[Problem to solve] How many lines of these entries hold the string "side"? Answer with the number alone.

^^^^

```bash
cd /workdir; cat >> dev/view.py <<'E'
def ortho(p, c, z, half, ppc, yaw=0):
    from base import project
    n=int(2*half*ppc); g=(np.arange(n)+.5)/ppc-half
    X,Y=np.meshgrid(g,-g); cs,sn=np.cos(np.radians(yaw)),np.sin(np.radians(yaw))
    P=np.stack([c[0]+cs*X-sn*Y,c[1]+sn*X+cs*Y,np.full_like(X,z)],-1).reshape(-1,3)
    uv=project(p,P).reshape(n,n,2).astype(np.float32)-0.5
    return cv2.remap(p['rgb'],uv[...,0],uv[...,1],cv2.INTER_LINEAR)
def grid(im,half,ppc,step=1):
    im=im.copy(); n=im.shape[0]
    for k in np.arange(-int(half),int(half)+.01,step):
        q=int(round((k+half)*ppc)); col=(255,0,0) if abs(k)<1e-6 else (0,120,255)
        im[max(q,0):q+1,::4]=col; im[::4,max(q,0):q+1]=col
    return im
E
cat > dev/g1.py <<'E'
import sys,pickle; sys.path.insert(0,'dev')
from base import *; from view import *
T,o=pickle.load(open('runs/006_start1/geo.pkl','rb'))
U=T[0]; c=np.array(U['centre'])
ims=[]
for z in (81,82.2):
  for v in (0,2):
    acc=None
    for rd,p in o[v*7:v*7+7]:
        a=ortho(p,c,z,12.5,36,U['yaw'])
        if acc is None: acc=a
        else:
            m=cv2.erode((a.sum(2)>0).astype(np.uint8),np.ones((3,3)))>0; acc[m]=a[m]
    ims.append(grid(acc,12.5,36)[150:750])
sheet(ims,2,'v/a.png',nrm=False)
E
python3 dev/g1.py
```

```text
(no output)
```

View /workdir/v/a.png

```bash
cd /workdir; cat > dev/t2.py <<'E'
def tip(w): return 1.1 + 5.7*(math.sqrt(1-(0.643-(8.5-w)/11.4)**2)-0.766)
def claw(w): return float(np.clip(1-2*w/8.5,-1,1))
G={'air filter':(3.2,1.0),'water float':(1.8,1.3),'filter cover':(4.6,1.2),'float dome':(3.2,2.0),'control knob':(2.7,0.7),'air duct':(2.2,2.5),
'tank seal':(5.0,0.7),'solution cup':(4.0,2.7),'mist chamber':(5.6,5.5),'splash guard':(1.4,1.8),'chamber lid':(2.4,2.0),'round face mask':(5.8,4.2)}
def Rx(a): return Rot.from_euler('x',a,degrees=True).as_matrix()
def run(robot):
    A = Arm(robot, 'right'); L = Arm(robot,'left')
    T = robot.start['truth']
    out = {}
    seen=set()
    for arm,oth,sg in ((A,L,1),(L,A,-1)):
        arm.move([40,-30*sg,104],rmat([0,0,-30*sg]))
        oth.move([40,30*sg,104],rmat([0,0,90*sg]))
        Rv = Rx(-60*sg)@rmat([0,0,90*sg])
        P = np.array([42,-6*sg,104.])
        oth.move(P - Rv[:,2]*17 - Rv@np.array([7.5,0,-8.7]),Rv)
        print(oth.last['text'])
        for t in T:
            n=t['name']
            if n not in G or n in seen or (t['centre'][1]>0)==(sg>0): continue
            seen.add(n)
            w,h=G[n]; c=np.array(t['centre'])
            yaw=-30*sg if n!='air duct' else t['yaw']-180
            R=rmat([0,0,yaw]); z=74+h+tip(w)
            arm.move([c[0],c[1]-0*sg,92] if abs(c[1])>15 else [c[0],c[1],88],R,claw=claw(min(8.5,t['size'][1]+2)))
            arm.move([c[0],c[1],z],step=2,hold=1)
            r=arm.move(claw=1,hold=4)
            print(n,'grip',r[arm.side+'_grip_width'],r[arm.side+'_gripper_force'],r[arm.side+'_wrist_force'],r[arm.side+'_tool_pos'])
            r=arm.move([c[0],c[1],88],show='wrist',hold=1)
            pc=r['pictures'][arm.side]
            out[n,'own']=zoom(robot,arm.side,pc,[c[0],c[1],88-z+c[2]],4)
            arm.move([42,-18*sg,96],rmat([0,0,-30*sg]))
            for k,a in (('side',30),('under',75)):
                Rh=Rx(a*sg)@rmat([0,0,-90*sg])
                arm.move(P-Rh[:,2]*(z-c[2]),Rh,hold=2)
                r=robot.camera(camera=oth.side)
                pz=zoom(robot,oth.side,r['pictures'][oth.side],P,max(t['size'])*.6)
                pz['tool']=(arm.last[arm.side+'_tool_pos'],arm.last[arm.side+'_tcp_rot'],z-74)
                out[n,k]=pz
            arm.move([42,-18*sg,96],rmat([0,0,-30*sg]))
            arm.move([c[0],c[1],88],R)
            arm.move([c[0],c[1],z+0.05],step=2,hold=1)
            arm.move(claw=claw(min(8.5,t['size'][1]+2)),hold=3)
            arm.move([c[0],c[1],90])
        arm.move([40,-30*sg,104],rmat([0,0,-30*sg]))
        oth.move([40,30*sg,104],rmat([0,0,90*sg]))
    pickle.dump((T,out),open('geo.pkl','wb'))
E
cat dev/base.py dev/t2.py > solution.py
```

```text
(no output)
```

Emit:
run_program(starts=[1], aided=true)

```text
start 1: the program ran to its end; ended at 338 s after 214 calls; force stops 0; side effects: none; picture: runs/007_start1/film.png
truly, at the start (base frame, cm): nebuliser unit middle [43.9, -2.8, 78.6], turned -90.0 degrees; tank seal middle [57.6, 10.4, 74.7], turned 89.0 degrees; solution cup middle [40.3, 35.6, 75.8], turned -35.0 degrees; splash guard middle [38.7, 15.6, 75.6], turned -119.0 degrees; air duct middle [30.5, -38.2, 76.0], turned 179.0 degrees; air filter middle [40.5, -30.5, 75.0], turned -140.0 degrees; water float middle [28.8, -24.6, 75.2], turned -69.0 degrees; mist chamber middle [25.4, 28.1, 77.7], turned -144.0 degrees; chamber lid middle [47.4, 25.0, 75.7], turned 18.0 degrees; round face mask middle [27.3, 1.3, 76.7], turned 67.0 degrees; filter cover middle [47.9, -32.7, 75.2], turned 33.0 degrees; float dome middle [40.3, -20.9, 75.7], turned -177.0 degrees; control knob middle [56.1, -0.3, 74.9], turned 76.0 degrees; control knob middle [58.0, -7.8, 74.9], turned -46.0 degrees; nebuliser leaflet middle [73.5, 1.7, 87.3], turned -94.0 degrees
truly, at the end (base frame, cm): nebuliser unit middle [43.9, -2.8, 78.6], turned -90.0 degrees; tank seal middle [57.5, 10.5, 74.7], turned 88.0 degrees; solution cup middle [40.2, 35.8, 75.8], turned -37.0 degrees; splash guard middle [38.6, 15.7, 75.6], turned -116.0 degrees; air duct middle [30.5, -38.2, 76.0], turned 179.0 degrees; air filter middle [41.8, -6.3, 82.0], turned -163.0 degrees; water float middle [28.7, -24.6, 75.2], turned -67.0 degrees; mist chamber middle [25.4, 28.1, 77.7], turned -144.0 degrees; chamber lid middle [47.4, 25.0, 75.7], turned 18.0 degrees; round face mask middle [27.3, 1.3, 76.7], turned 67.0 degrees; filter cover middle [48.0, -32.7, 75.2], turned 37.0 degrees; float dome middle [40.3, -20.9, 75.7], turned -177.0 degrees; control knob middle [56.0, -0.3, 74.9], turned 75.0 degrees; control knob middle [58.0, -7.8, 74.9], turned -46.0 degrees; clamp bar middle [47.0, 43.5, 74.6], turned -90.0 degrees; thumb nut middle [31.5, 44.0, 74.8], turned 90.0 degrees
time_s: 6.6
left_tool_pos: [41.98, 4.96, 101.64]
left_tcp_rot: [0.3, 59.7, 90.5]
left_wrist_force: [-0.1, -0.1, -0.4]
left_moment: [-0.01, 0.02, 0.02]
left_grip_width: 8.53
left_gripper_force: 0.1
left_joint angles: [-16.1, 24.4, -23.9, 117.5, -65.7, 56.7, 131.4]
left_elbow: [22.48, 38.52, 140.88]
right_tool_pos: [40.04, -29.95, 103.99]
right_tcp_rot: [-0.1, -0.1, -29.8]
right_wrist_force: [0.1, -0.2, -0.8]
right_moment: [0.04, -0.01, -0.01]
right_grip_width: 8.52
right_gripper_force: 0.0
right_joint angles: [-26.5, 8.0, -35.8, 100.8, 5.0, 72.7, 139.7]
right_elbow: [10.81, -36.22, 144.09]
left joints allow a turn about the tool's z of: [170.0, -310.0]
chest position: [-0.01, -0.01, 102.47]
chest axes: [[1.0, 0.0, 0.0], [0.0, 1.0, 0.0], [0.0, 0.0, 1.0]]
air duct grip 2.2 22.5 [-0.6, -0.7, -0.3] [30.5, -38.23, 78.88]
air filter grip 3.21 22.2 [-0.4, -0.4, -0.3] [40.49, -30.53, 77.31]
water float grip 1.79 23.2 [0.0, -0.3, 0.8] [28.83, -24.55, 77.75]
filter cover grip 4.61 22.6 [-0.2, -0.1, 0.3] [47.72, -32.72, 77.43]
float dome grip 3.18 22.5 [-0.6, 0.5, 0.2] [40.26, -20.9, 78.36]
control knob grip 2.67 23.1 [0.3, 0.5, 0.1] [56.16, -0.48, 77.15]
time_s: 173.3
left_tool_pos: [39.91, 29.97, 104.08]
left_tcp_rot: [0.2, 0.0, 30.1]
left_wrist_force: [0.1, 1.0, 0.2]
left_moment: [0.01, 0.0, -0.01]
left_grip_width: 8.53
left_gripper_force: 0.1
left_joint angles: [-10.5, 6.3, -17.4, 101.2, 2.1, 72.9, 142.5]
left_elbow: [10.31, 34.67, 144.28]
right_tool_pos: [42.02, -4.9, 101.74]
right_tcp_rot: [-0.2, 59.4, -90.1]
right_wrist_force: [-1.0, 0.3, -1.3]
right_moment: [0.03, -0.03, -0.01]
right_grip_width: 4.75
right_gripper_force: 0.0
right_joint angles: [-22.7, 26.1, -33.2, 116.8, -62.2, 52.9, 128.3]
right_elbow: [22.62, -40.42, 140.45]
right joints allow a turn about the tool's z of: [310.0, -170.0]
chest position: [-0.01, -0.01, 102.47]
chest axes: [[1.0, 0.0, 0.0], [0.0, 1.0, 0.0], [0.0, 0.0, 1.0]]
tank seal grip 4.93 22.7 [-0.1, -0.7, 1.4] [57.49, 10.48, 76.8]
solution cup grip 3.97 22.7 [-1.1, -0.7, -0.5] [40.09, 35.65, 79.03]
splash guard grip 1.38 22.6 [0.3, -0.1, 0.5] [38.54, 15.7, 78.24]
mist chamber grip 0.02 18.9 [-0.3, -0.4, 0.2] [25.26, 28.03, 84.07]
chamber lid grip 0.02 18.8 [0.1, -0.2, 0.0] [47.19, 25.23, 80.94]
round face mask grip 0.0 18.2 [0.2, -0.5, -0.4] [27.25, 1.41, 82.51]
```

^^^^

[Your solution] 8